While preoccupation with heat related illness is silly, I would really love if everyone familiarized themselves with all the signs and symptoms so that fewer people’s fun summer outings ended in the ER.
Lollipop-
Raising a generation of vampires? Just as long as they don’t sparkle.
Amanda-
I’d say tell the kids to go behind a bush but then they’d be labelled sex offenders.
@Warren
My kids climbed on the toilet and then the sink to reach the medicine cabinet once to get into the liquid children’s pain reliever. I guess they liked the grape flavor.
I would guess that a school lockdown due to a “domestic violence incident” would be because the spouse of a school employee showed up at the school and caused trouble, or had threatened to do so.
When I was thirteen, I spent two weeks in the hospital because my doctor thought I was mentally ill– I was actually just really, really hormonal because sometimes that stuff gets out of whack and I’m fine now– but the doctor basically prescribed enough drugs to knock out an elephant for me to take twice a day because I wasn’t “improving” and I was really, really sick for a while.
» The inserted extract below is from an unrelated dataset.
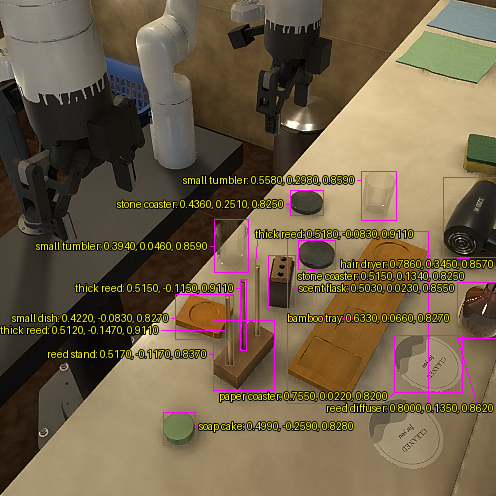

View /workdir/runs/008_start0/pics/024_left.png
I don’t think it’s that common though because the hospital thought I was a junkie and didn’t believe me until being faxed the dosages by my doctor.
Natalie-
Makes sense when I was five years old,before swimming lessons started I jumped into the deep end of the pool.
Started to drown,I remember just laying their in the water and starting to black out. Then was saved by the lifeguard.
After that I kept taking swimming lessons,went back the next week I believe and became a competent swimmer.
I do recommend a life guard of adult to watch small children. Ten seems kind of old for a child to drown though,likely didn’t have enough swimming lessons or practice.
With medicine it depends on the kids. My Mother said me and my sister ignored the medicine in the cabinet,but two boys she had to babysit where obsessed over it.